Мы опоздали буквально на несколько минут. Киоск был пуст, и даже не была спущена ставня. Куда он делся?
— Спросим чайханщика, — посоветовал я.
Тот охотно объяснил, что минуту тому назад погонщик и грек взобрались на верблюда, и он унес их.
— Смотри, — схватил нас чайханщик за руки.
Примерно в ста или ста пятидесяти саженях, там, где дорога, по которой мы пришли, делала плавный поворот, вымахнул знакомый мне громадный, сильный и грациозный верблюд, на горбу его отчетливо виделись две фигуры.
Паша схватился было за револьвер, потом досадливо отмахнулся:
— Мух бить из этого. Сюда бы винтовку.
Мерно раскачиваясь, верблюд неуклонно уходил своей гигантской иноходью.
— Скорее назад в ревком! — крикнул Паша после минутного размышления. — Может быть, удастся перехватить их.
Мы бросились назад в ревком. Паша исчез в одной из дверей, потом вышел оттуда и на ходу бросил мне:
— А теперь давай, пока не поздно, — в тюрьму. Лошадь есть.

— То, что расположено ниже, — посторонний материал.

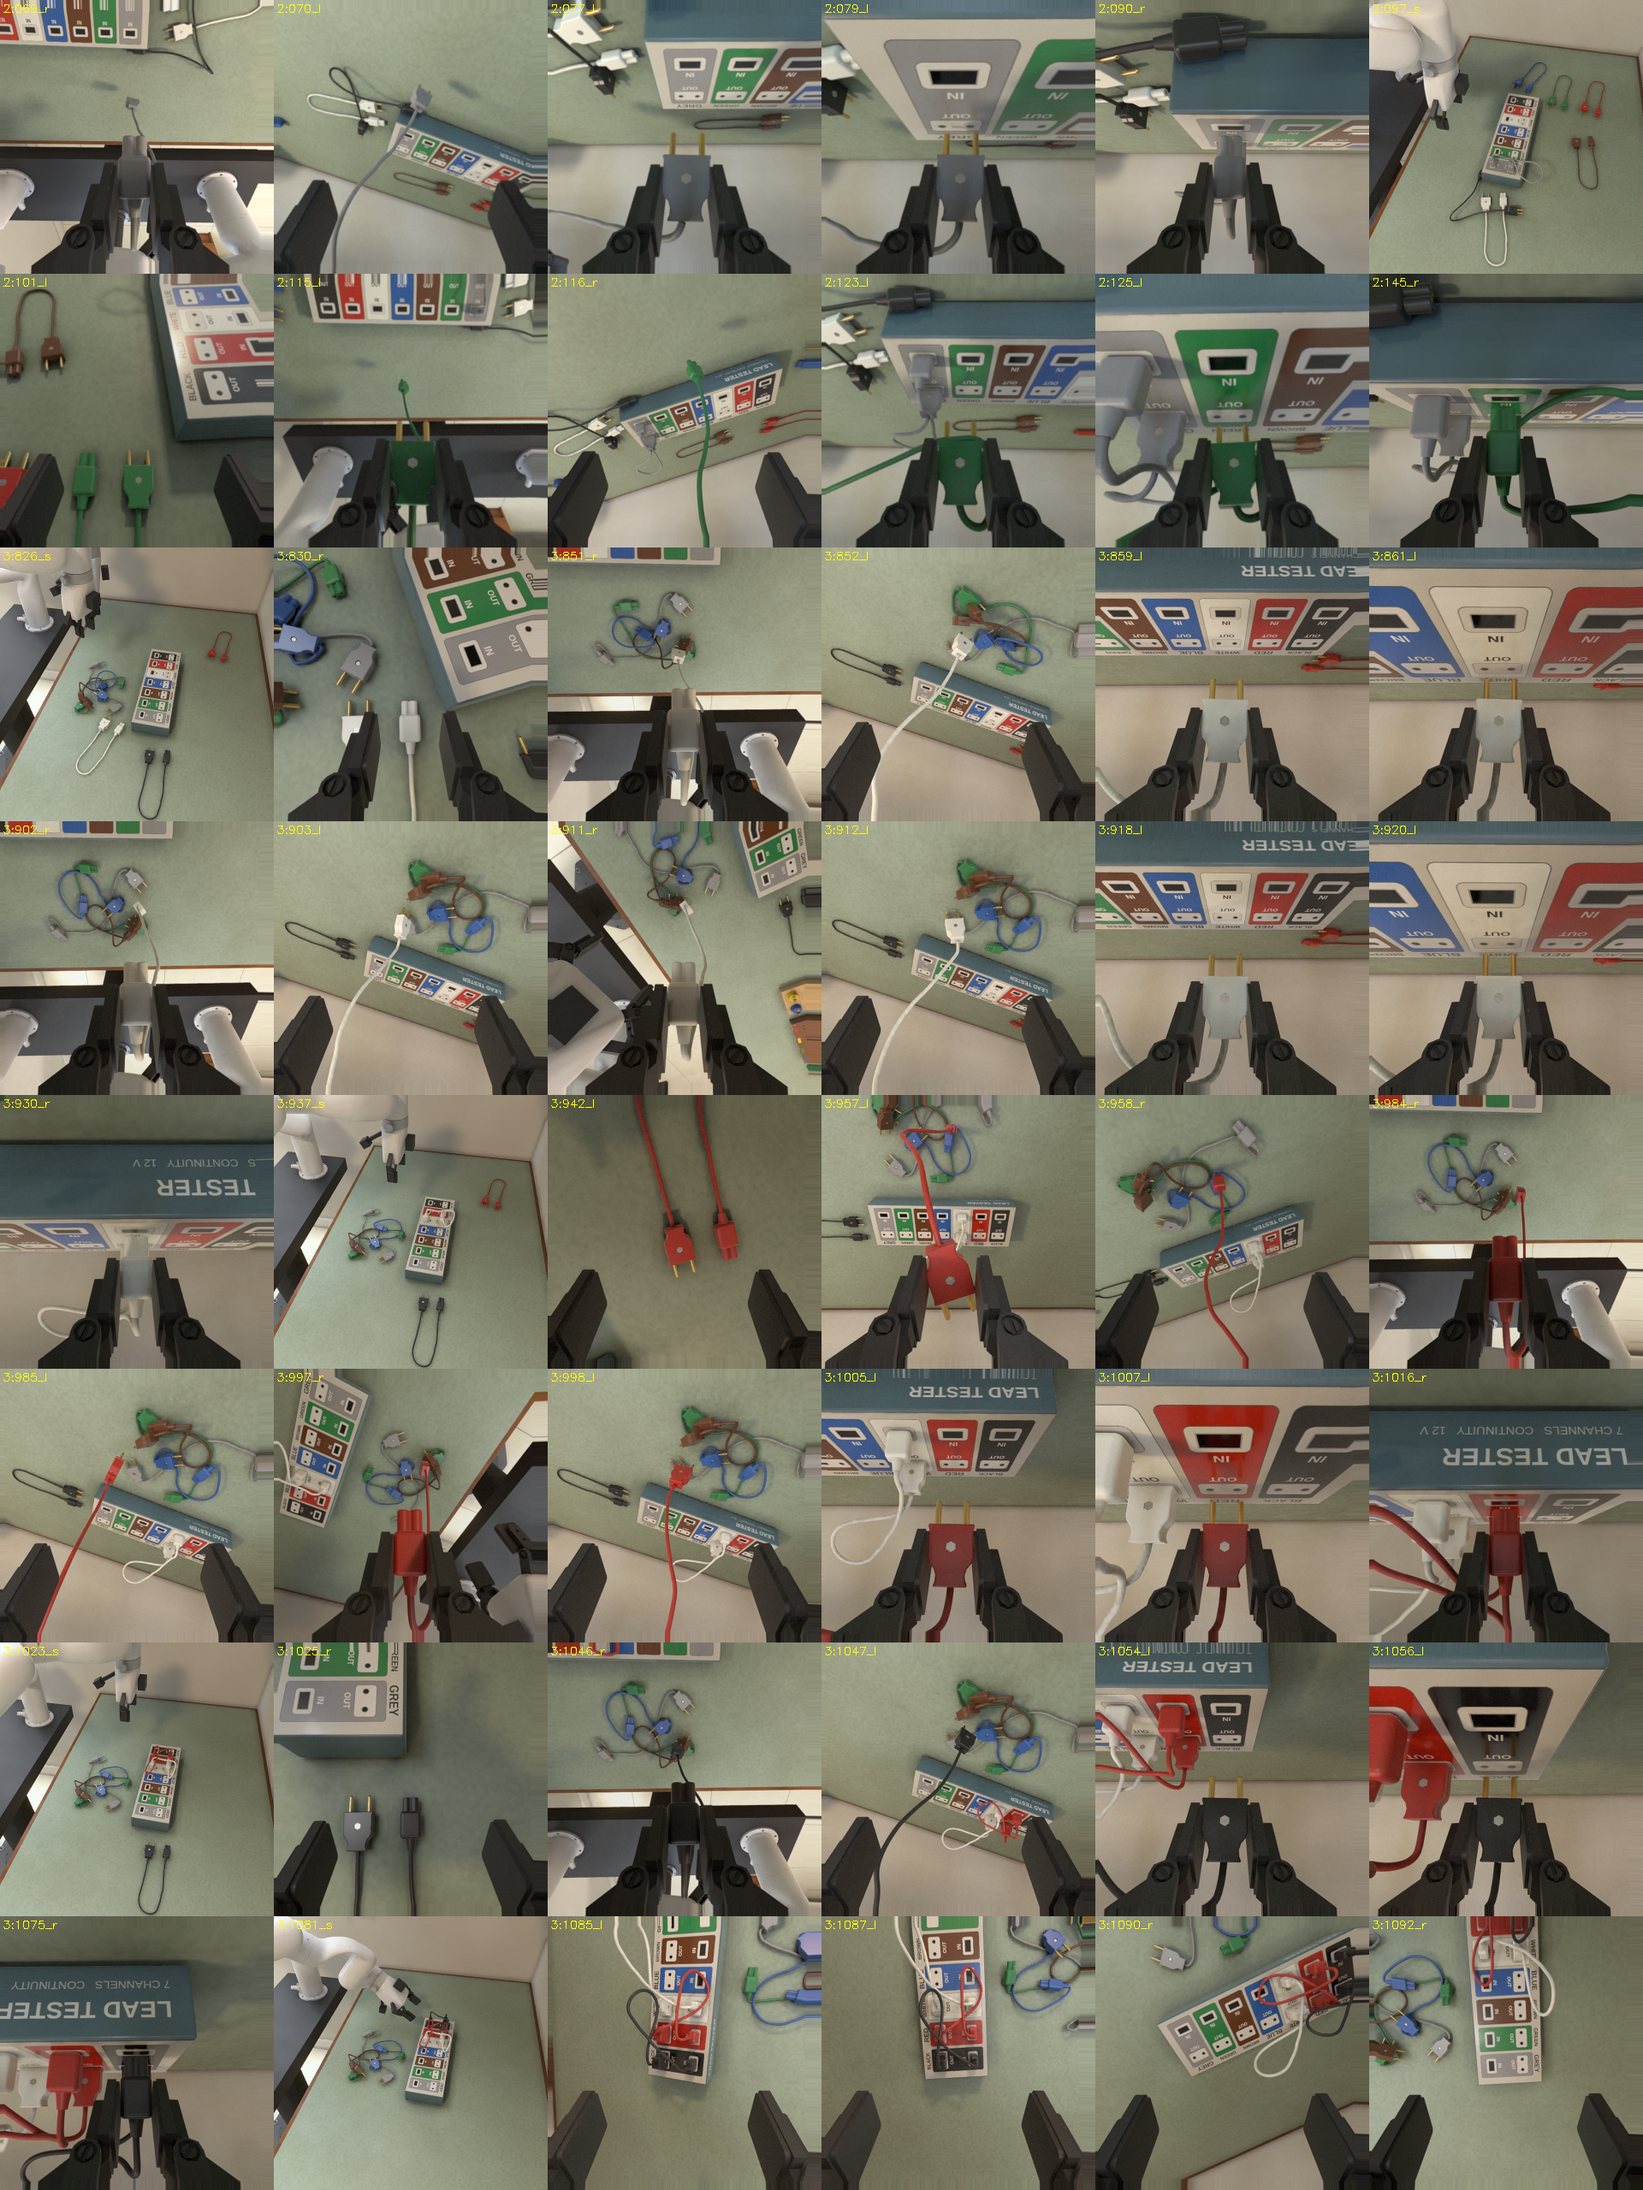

На ревкомовской пролетке в этот страшный знойный, остановившийся июльский день мы отправились в тюрьму. Вся эта беготня ничего не давала, все казалось убийственным, изнуряющим, бесполезным бегом на месте.
— Умерла, — сказал нам еще в воротах начальник тюрьмы, пожилой человек в картузе и железных очках. — Мы только что звонили в ревком. Врач ничего не мог поделать.
— Причина смерти?
— Да вот и врач.
Навстречу нам шел старый тюремный врач в выцветшей фуражке судебного ведомства.
— Прекращение сердечной деятельности, а в результате чего, вскрытие покажет.